- Storm movie poster featuring Eric Ericson
- Directed by: Måns Mårlind Björn Stein
- Written by: Måns Mårlind
- Produced by: Karl Fredrik Ulfung
- Starring: Eric Ericson Eva Röse Jonas Karlsson
- Cinematography: Linus Sandgren
- Edited by: Björn Stein
- Music by: Calle Herlöfsson
- Release date: 18 November 2005 (Sweden);
- Running time: 116 minutes
- Country: Sweden
- Language: Swedish
- Box office: $1.83 million

= Storm (2005 film) =

Storm is a 2005 Swedish fantasy-thriller film directed by Måns Mårlind and Björn Stein.

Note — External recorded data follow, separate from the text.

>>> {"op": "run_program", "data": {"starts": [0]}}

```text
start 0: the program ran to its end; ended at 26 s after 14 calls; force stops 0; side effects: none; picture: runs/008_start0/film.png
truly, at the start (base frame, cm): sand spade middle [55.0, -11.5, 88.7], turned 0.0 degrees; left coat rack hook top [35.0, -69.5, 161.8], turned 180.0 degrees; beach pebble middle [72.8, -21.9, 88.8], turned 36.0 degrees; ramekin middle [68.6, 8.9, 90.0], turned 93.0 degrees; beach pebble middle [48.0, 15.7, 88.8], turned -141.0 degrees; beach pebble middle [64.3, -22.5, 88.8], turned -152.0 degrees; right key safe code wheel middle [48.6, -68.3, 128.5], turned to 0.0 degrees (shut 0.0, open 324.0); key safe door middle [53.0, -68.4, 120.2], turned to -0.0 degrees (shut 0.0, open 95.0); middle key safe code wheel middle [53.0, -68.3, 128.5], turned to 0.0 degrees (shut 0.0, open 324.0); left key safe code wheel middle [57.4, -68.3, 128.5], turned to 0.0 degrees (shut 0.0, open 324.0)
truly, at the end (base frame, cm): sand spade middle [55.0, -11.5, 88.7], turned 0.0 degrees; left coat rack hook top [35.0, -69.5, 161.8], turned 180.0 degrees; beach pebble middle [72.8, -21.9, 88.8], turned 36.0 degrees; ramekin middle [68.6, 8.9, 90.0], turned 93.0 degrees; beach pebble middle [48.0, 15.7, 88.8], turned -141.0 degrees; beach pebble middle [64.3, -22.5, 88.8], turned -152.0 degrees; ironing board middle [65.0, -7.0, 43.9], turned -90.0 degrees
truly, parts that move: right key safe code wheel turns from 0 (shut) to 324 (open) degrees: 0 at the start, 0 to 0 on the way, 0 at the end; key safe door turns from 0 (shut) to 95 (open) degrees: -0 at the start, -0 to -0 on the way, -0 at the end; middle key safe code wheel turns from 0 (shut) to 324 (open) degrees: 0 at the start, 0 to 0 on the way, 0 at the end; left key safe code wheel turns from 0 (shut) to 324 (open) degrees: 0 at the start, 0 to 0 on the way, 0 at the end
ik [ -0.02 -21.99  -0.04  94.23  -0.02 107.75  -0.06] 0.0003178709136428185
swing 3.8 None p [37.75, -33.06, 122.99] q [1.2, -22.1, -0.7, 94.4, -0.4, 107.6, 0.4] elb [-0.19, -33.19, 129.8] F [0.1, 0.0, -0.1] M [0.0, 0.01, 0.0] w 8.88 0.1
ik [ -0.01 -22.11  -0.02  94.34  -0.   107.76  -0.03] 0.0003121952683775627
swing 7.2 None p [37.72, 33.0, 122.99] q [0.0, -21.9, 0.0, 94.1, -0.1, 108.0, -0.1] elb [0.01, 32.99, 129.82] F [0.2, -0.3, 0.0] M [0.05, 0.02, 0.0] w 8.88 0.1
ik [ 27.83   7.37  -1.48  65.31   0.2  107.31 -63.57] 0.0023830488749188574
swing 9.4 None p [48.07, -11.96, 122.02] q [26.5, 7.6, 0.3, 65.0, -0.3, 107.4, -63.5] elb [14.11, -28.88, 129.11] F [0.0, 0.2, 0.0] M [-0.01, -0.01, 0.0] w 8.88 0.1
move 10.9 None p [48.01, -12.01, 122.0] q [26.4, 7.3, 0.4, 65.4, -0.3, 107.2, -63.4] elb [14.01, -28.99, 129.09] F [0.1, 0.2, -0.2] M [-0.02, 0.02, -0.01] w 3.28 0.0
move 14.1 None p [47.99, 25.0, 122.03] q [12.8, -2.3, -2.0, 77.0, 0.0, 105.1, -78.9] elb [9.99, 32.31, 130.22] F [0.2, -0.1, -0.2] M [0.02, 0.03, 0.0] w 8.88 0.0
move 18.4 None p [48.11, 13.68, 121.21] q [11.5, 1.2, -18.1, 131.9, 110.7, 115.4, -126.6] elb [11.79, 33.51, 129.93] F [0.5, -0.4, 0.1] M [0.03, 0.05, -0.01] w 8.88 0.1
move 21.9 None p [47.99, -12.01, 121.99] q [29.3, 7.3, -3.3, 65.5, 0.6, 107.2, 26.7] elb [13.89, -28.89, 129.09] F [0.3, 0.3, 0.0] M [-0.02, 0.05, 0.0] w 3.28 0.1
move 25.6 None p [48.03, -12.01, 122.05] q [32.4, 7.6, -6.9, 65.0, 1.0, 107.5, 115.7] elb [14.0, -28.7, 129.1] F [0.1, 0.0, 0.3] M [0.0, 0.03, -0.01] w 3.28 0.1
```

The film stars Eric Ericson, Eva Röse and Jonas Karlsson. The official opening of Storm was on 20 January 2006, but the actual opening was at a preview of the film on 18 November 2005 during the Stockholm Film Festival, where it also was awarded. Before 2006, Storm had already been sold to 18 other countries.

==Plot==
Slacker Donny's (Eric Ericson) life is turned upside-down when Lova (Eva Rose) enters his life possessing a mysterious box which may hold answers to eternal and dangerous questions. But evil forces want to possess the box, and Donny and Lova must travel through time to ensure the future of mankind.

==Production==
The film was shot in Stockholm, Vänersborg (as the abandoned city) and in Trollhättan, a.k.a. Trollywood.

==Reception==
Steve Pattee from "horrortalk.com" blamed the film for having a "less than satisfactory" ending, but he gave three out of five stars. A blogger named Cyrus also spoke of a "less than satisfying ending" because there was possibly "a bit too much" left for the viewer to ponder. Bill Gribon from "dvdtalk.com" appreciated "Storm" as "fascinating food for thought".